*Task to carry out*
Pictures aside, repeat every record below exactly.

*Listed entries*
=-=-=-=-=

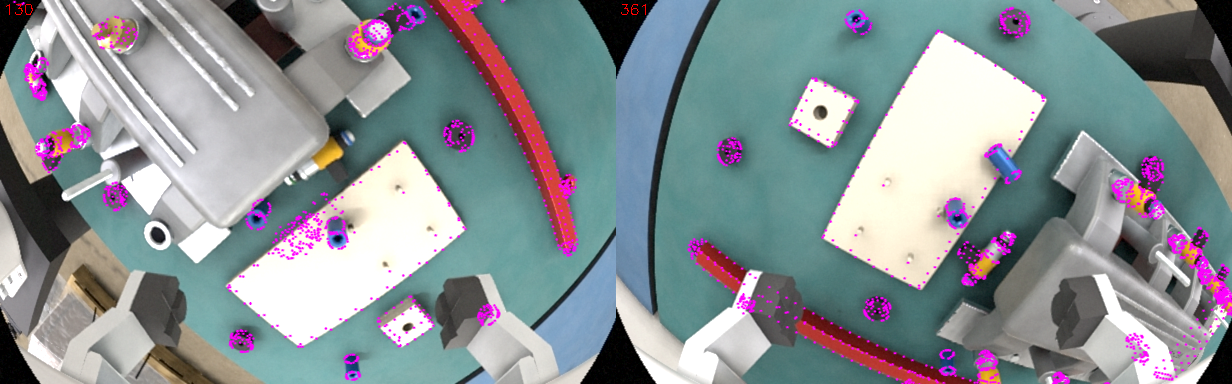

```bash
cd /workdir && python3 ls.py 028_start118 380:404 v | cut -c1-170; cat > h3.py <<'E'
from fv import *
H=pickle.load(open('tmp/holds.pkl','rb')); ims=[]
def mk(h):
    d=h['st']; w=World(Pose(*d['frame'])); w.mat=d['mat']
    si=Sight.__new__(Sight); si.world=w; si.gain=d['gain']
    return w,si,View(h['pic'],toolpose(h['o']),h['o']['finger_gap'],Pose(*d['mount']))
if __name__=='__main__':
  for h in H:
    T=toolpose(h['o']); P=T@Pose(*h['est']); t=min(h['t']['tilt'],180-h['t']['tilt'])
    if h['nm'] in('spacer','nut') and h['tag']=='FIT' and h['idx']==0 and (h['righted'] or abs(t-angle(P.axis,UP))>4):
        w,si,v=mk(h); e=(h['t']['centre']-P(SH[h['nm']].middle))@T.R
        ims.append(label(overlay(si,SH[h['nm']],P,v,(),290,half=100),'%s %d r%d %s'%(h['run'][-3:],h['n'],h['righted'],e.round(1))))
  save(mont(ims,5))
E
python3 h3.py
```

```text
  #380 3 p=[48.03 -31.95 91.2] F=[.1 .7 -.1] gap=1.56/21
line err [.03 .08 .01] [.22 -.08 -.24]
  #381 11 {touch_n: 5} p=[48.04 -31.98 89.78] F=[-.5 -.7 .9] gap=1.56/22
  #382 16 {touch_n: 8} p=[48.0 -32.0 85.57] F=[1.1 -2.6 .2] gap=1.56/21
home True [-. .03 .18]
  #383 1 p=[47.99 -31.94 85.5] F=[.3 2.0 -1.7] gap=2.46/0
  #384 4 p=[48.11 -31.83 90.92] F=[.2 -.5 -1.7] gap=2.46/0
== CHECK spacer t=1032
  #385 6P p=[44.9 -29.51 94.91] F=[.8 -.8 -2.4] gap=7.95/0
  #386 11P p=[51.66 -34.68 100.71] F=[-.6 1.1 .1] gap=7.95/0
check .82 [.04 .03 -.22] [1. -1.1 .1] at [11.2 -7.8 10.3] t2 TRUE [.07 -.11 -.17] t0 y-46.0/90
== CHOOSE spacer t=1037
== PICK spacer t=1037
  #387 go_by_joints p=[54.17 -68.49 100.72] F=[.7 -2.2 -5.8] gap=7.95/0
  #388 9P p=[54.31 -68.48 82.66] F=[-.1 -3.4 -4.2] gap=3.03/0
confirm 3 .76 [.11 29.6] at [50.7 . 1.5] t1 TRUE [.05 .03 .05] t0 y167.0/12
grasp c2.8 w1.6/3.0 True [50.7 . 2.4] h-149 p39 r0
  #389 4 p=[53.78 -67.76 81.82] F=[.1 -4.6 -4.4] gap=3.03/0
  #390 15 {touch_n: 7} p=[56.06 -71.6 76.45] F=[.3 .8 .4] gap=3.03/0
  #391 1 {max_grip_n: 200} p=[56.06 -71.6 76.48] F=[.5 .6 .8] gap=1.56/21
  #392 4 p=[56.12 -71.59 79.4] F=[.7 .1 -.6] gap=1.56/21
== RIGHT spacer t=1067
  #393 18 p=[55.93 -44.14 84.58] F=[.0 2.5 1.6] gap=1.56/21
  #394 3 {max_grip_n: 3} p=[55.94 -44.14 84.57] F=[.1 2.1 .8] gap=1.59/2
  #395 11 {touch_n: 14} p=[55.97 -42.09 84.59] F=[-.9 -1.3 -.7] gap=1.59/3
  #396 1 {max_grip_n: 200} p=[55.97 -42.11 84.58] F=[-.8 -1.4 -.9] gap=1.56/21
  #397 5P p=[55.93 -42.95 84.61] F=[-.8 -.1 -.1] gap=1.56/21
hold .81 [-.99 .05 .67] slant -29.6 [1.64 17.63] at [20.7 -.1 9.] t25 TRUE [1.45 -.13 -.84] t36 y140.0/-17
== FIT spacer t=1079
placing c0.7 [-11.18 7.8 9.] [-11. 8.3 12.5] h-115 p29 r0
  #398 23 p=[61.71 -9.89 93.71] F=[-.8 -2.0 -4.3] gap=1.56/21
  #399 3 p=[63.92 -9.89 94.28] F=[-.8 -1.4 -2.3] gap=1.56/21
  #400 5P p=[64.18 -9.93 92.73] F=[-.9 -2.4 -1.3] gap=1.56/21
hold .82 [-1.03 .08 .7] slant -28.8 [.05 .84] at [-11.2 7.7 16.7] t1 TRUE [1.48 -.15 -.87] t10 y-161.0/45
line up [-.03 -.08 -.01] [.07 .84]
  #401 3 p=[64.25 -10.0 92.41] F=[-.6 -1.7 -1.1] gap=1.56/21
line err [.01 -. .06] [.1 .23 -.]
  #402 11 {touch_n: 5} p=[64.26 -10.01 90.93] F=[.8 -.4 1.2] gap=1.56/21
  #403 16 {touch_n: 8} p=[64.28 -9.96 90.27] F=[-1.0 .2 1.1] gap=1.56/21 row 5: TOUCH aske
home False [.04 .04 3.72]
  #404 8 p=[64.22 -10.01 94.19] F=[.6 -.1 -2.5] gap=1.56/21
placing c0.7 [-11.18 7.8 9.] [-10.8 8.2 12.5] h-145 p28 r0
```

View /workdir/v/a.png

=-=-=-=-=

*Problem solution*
```bash
cd /workdir && python3 ls.py 028_start118 380:404 v | cut -c1-170; cat > h3.py <<'E'
from fv import *
H=pickle.load(open('tmp/holds.pkl','rb')); ims=[]
def mk(h):
    d=h['st']; w=World(Pose(*d['frame'])); w.mat=d['mat']
    si=Sight.__new__(Sight); si.world=w; si.gain=d['gain']
    return w,si,View(h['pic'],toolpose(h['o']),h['o']['finger_gap'],Pose(*d['mount']))
if __name__=='__main__':
  for h in H:
    T=toolpose(h['o']); P=T@Pose(*h['est']); t=min(h['t']['tilt'],180-h['t']['tilt'])
    if h['nm'] in('spacer','nut') and h['tag']=='FIT' and h['idx']==0 and (h['righted'] or abs(t-angle(P.axis,UP))>4):
        w,si,v=mk(h); e=(h['t']['centre']-P(SH[h['nm']].middle))@T.R
        ims.append(label(overlay(si,SH[h['nm']],P,v,(),290,half=100),'%s %d r%d %s'%(h['run'][-3:],h['n'],h['righted'],e.round(1))))
  save(mont(ims,5))
E
python3 h3.py
```

```text
  #380 3 p=[48.03 -31.95 91.2] F=[.1 .7 -.1] gap=1.56/21
line err [.03 .08 .01] [.22 -.08 -.24]
  #381 11 {touch_n: 5} p=[48.04 -31.98 89.78] F=[-.5 -.7 .9] gap=1.56/22
  #382 16 {touch_n: 8} p=[48.0 -32.0 85.57] F=[1.1 -2.6 .2] gap=1.56/21
home True [-. .03 .18]
  #383 1 p=[47.99 -31.94 85.5] F=[.3 2.0 -1.7] gap=2.46/0
  #384 4 p=[48.11 -31.83 90.92] F=[.2 -.5 -1.7] gap=2.46/0
== CHECK spacer t=1032
  #385 6P p=[44.9 -29.51 94.91] F=[.8 -.8 -2.4] gap=7.95/0
  #386 11P p=[51.66 -34.68 100.71] F=[-.6 1.1 .1] gap=7.95/0
check .82 [.04 .03 -.22] [1. -1.1 .1] at [11.2 -7.8 10.3] t2 TRUE [.07 -.11 -.17] t0 y-46.0/90
== CHOOSE spacer t=1037
== PICK spacer t=1037
  #387 go_by_joints p=[54.17 -68.49 100.72] F=[.7 -2.2 -5.8] gap=7.95/0
  #388 9P p=[54.31 -68.48 82.66] F=[-.1 -3.4 -4.2] gap=3.03/0
confirm 3 .76 [.11 29.6] at [50.7 . 1.5] t1 TRUE [.05 .03 .05] t0 y167.0/12
grasp c2.8 w1.6/3.0 True [50.7 . 2.4] h-149 p39 r0
  #389 4 p=[53.78 -67.76 81.82] F=[.1 -4.6 -4.4] gap=3.03/0
  #390 15 {touch_n: 7} p=[56.06 -71.6 76.45] F=[.3 .8 .4] gap=3.03/0
  #391 1 {max_grip_n: 200} p=[56.06 -71.6 76.48] F=[.5 .6 .8] gap=1.56/21
  #392 4 p=[56.12 -71.59 79.4] F=[.7 .1 -.6] gap=1.56/21
== RIGHT spacer t=1067
  #393 18 p=[55.93 -44.14 84.58] F=[.0 2.5 1.6] gap=1.56/21
  #394 3 {max_grip_n: 3} p=[55.94 -44.14 84.57] F=[.1 2.1 .8] gap=1.59/2
  #395 11 {touch_n: 14} p=[55.97 -42.09 84.59] F=[-.9 -1.3 -.7] gap=1.59/3
  #396 1 {max_grip_n: 200} p=[55.97 -42.11 84.58] F=[-.8 -1.4 -.9] gap=1.56/21
  #397 5P p=[55.93 -42.95 84.61] F=[-.8 -.1 -.1] gap=1.56/21
hold .81 [-.99 .05 .67] slant -29.6 [1.64 17.63] at [20.7 -.1 9.] t25 TRUE [1.45 -.13 -.84] t36 y140.0/-17
== FIT spacer t=1079
placing c0.7 [-11.18 7.8 9.] [-11. 8.3 12.5] h-115 p29 r0
  #398 23 p=[61.71 -9.89 93.71] F=[-.8 -2.0 -4.3] gap=1.56/21
  #399 3 p=[63.92 -9.89 94.28] F=[-.8 -1.4 -2.3] gap=1.56/21
  #400 5P p=[64.18 -9.93 92.73] F=[-.9 -2.4 -1.3] gap=1.56/21
hold .82 [-1.03 .08 .7] slant -28.8 [.05 .84] at [-11.2 7.7 16.7] t1 TRUE [1.48 -.15 -.87] t10 y-161.0/45
line up [-.03 -.08 -.01] [.07 .84]
  #401 3 p=[64.25 -10.0 92.41] F=[-.6 -1.7 -1.1] gap=1.56/21
line err [.01 -. .06] [.1 .23 -.]
  #402 11 {touch_n: 5} p=[64.26 -10.01 90.93] F=[.8 -.4 1.2] gap=1.56/21
  #403 16 {touch_n: 8} p=[64.28 -9.96 90.27] F=[-1.0 .2 1.1] gap=1.56/21 row 5: TOUCH aske
home False [.04 .04 3.72]
  #404 8 p=[64.22 -10.01 94.19] F=[.6 -.1 -2.5] gap=1.56/21
placing c0.7 [-11.18 7.8 9.] [-10.8 8.2 12.5] h-145 p28 r0
```

View /workdir/v/a.png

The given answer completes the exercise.